Ja hm… womit wir wieder da wären, wo ich schon mal war :wink: Ich bin kein Statistiker, und will auch keiner werden. Scheinbar nennt sich dann das, was ich teils gemacht habe, und teils noch machen will nicht Korrelation, sondern Regression, oder sonst irgendwie… vielleicht kann ein fachkundiger ja mal „einschreiten“ und meine Unwissenheit überbügeln… Also der Punkt ist: bei x=1 ist y=1, bei x=2 ist y=2,8 bei x=3 ist y=5,irgendwas… usw. ich kann also eine Formel finden, die (mit Polynom oder sonstwie) die Möglichkeit schafft, dass ich nicht mehr auf meine Wertetabelle angewiesen bin, da es sich um physikalische Zusammenhänge handelt, und die meist irgendwie stetig sind… für eine zweite noch hineinspielende Größe hab ich im Anfangsartikel auch genannt, wie ich da herangegangen bin, also nicht kurve, sondern kurven-schar errechnen, und dann die polynom-faktoren miteinander wieder in eine kurve zwängen… nun, wie mache ich es dann bei einer dritten Einflussgröße? Was muss ich wo womit und wielange konstant halten? und zwischen was und wem muss ich dann die kurven finden ???

hat jemand verstanden, was ich meine? wenn nicht, bin ich gerne bereit, mein Beispiel in Zahlen und komplett hierreinzustellen, da ich das wirklich wissen möchte.

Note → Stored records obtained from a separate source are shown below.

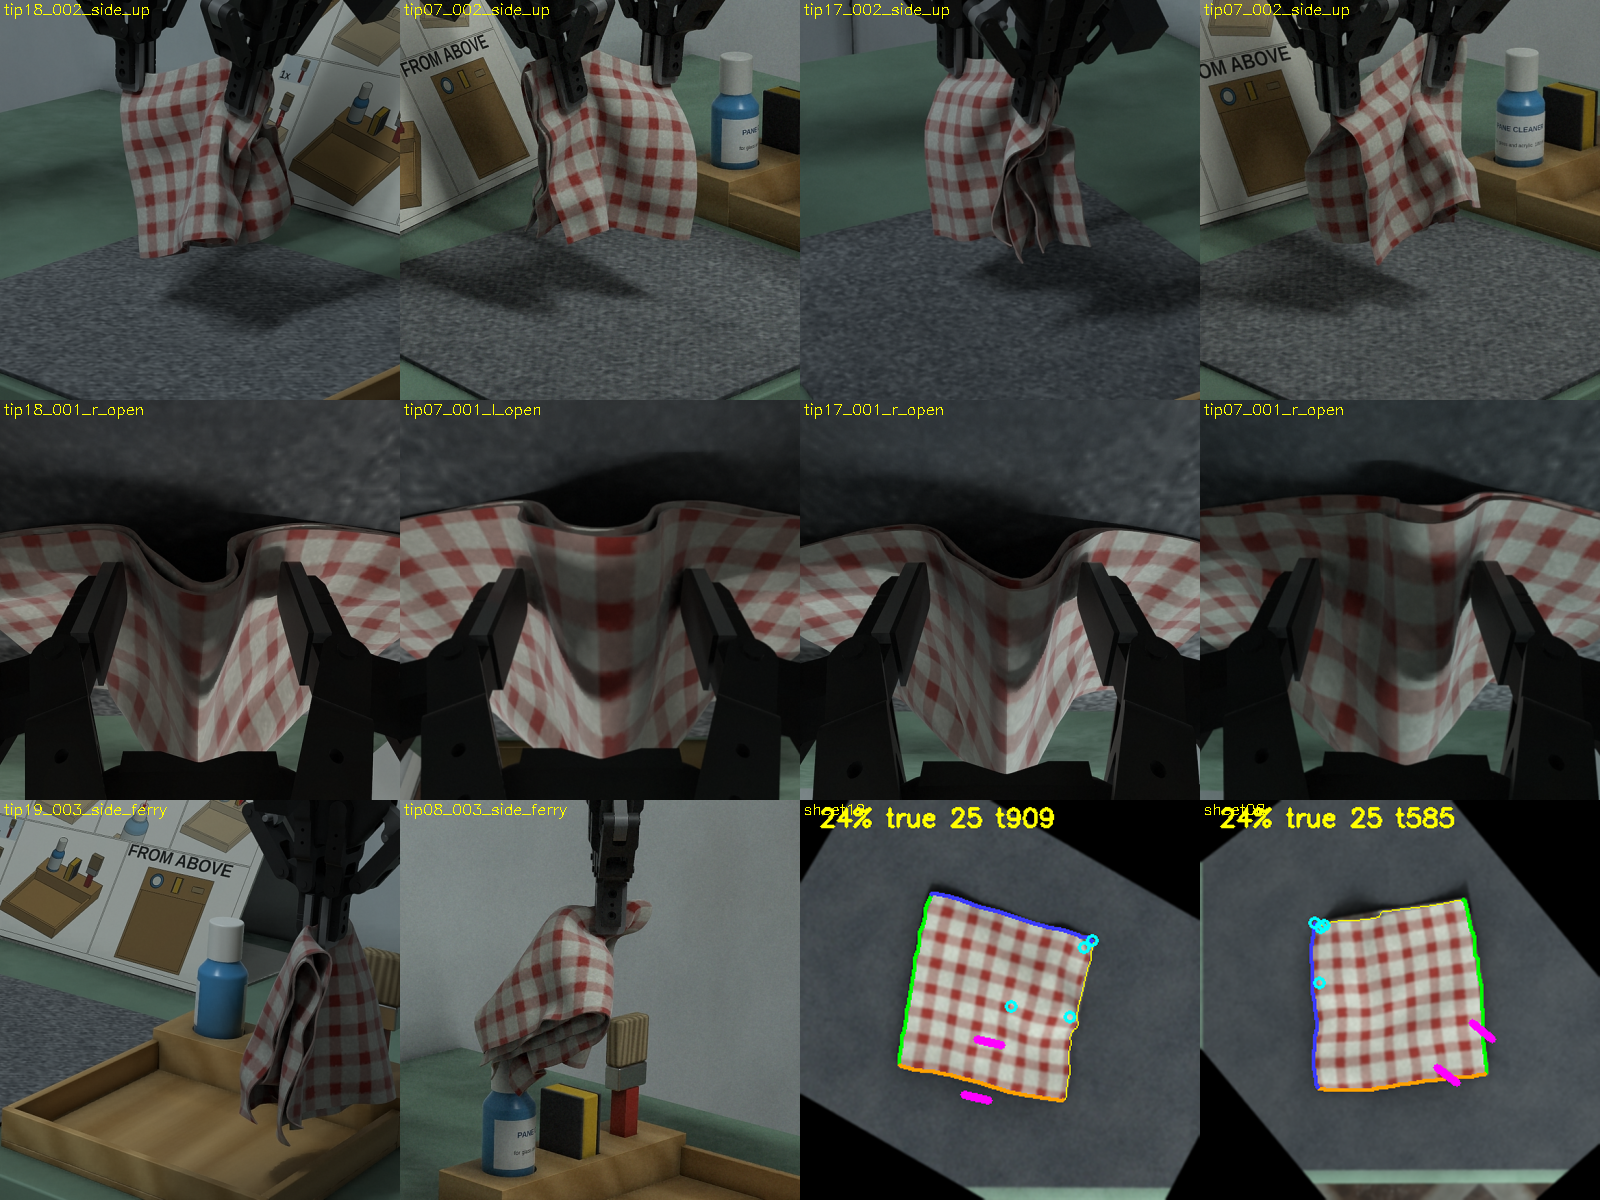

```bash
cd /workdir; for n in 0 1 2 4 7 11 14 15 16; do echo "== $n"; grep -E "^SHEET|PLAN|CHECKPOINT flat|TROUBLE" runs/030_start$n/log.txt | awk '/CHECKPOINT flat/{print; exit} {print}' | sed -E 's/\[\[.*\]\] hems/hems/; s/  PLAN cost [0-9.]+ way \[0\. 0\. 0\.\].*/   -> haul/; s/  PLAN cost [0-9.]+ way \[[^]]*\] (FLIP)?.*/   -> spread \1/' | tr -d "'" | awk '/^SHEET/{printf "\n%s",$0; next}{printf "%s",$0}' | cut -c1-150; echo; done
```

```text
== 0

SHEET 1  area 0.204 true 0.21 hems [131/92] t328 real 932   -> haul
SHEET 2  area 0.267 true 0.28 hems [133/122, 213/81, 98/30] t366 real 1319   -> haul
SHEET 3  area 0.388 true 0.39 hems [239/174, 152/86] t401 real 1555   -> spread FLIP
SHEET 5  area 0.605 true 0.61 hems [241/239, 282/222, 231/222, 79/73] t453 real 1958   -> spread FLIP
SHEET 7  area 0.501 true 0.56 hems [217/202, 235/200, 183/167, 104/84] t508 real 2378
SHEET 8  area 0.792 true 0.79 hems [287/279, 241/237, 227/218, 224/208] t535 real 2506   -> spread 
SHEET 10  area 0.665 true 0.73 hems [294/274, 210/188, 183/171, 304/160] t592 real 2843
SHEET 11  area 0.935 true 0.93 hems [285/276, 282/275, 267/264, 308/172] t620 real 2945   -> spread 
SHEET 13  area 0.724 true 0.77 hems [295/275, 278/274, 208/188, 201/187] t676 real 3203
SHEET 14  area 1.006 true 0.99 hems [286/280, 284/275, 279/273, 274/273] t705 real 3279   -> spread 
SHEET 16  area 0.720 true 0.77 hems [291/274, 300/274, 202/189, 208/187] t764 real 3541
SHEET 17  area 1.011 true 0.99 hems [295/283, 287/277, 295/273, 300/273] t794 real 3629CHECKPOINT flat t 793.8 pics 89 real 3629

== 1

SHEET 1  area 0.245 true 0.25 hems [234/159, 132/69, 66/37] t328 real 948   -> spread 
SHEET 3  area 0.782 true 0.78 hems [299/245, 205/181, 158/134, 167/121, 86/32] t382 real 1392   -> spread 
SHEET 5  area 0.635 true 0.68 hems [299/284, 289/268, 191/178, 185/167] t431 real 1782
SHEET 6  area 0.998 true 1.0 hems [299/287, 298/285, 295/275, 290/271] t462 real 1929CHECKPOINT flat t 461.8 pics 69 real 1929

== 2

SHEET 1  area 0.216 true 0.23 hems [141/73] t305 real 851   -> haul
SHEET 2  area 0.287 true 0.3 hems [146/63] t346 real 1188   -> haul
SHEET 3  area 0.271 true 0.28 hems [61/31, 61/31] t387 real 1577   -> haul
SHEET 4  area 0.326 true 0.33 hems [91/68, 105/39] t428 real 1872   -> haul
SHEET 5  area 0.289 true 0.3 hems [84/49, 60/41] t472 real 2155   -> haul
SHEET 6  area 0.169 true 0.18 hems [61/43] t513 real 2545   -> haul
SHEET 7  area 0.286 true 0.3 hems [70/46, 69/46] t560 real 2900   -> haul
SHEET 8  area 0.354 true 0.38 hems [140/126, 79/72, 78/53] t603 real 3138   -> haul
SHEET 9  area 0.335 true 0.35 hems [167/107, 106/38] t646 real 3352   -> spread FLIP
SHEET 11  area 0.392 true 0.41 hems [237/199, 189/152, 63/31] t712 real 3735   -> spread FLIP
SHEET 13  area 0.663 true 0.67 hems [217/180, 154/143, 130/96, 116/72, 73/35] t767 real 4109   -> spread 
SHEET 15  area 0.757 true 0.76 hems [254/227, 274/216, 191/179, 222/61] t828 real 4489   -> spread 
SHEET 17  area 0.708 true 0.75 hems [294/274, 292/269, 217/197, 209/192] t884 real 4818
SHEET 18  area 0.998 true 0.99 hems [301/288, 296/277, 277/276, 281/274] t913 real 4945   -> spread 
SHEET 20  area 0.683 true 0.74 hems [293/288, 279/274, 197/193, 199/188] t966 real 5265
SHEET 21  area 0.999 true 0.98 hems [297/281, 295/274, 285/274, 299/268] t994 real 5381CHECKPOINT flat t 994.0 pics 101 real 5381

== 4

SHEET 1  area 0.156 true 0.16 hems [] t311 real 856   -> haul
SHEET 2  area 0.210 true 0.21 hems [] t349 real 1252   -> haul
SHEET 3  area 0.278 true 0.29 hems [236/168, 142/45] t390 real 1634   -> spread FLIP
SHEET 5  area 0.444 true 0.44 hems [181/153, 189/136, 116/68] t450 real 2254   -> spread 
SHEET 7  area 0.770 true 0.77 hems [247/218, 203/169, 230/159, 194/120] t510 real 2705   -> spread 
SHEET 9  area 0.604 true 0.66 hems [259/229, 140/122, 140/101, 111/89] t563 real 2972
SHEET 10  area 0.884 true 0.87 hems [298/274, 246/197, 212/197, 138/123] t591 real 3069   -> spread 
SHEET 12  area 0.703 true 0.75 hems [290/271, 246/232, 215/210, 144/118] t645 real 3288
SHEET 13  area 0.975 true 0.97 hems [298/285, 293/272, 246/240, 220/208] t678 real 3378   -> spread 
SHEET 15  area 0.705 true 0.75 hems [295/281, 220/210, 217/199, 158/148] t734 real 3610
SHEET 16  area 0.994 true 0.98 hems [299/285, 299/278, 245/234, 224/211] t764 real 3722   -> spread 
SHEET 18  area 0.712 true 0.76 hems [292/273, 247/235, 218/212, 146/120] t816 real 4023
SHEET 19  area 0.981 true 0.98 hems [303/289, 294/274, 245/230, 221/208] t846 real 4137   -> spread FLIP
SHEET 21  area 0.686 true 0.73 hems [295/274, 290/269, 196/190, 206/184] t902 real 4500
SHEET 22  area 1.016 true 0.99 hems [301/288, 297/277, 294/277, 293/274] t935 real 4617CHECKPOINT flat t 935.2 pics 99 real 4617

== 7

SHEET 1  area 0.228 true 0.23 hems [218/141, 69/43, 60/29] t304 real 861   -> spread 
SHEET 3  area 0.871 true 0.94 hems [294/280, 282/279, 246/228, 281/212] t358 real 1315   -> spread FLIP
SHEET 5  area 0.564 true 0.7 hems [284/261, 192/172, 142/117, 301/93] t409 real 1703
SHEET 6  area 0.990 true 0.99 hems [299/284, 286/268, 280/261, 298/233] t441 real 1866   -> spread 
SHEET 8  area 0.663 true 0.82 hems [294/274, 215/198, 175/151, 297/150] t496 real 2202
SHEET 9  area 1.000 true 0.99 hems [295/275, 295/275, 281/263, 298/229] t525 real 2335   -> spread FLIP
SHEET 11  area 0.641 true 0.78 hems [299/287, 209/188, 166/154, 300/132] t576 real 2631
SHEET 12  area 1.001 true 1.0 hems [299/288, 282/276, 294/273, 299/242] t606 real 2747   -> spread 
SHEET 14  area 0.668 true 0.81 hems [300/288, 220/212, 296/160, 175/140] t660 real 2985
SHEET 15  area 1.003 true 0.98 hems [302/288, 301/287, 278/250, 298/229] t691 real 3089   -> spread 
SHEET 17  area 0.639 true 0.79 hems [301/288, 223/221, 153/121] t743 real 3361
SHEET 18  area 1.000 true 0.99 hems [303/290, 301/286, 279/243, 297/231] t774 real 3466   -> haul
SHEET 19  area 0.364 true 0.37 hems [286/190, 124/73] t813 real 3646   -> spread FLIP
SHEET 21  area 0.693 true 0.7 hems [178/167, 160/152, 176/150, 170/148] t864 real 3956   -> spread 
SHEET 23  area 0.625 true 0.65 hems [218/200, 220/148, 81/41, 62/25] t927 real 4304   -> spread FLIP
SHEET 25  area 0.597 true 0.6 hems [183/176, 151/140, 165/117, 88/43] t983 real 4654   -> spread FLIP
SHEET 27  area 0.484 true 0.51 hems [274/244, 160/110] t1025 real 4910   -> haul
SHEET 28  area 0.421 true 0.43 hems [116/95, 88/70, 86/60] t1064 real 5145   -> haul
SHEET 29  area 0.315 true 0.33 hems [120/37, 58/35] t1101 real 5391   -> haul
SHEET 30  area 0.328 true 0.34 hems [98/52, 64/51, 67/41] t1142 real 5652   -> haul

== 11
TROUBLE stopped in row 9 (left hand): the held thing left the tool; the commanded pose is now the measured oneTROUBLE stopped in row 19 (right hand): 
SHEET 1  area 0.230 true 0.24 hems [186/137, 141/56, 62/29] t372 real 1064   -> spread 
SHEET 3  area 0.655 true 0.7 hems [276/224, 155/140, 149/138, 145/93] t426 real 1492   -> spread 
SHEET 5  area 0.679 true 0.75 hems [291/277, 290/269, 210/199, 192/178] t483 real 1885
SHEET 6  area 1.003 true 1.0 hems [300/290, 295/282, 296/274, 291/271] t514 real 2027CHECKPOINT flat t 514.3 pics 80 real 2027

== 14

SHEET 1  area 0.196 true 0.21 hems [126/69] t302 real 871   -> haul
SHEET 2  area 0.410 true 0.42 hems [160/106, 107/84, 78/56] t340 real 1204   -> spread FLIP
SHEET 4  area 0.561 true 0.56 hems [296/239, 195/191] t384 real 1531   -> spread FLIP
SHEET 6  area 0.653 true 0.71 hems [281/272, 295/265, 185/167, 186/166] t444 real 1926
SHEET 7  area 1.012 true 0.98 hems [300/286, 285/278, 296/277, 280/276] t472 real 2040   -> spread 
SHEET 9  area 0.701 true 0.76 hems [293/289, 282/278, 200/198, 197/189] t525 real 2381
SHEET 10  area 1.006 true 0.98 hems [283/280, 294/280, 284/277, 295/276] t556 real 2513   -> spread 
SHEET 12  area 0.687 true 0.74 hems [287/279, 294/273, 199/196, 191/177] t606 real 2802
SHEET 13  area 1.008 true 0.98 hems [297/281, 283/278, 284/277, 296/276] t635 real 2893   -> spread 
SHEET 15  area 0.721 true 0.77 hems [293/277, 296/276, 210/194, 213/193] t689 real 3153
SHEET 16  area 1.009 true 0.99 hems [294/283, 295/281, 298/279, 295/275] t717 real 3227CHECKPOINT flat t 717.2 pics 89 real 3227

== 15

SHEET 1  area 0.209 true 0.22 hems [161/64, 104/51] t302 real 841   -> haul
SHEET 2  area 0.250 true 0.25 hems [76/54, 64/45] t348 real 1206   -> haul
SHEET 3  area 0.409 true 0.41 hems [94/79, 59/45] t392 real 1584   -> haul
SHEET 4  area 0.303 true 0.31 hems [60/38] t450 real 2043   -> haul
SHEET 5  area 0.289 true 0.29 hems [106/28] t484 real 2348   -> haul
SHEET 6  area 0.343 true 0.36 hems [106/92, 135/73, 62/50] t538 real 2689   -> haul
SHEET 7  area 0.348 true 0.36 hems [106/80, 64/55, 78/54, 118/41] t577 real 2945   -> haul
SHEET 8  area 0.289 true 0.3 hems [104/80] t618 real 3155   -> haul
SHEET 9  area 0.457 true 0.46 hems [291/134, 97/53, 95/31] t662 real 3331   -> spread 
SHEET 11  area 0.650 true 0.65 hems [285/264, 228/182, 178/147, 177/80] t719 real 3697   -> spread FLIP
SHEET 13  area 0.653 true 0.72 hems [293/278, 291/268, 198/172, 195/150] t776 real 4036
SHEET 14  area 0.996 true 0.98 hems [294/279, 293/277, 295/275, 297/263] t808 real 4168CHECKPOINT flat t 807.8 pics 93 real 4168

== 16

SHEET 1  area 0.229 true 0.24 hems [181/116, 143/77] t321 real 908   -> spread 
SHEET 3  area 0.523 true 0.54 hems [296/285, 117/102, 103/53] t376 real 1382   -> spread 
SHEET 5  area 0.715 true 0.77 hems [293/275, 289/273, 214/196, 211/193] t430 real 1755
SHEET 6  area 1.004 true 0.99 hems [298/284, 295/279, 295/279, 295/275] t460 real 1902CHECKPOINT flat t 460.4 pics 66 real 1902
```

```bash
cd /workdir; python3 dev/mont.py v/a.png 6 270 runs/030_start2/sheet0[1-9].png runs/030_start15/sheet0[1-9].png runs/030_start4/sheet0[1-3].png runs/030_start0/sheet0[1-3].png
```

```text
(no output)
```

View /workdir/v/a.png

thx für alle Ansätze und Unterstützungen und weitere Versuche…
moe.

Hallo Moe!

der Punkt ist: bei x=1 ist y=1, bei x=2 ist y=2,8 bei x=3 ist
y=5,irgendwas… usw. ich kann also eine Formel finden, die
(mit Polynom oder sonstwie) die Möglichkeit schafft, dass ich
nicht mehr auf meine Wertetabelle angewiesen bin, da es sich
um physikalische Zusammenhänge handelt, und die meist
irgendwie stetig sind…

Wie hast du den Funktionsterm denn ermittelt?

für eine zweite noch hineinspielende
Größe hab ich im Anfangsartikel auch genannt, wie ich da
herangegangen bin, also nicht kurve, sondern kurven-schar
errechnen, und dann die polynom-faktoren miteinander wieder in
eine kurve zwängen…

Was du getan hast bleibt mir unklar. Wenn allerdings alle Funktionen die gleiche Struktur haben, kannst du das von mir beschriebene Verfahren anwenden, um die Koeffizienten zu ermitteln. Auf der verlinkten Seite ist es sowohl für drei als auch für zwei Variablen beschrieben.

Ganz allgemein gilt: ermittele die Funktionen für den Fall, dass nur ein Faktor variabel ist und verknüpfe bzw. verkette sie entsprechend.

Am besten du postest deine Daten in einem neuen Thread. Ich glaube nicht, dass dieser noch von irgendjemanden außer uns gelesen wird.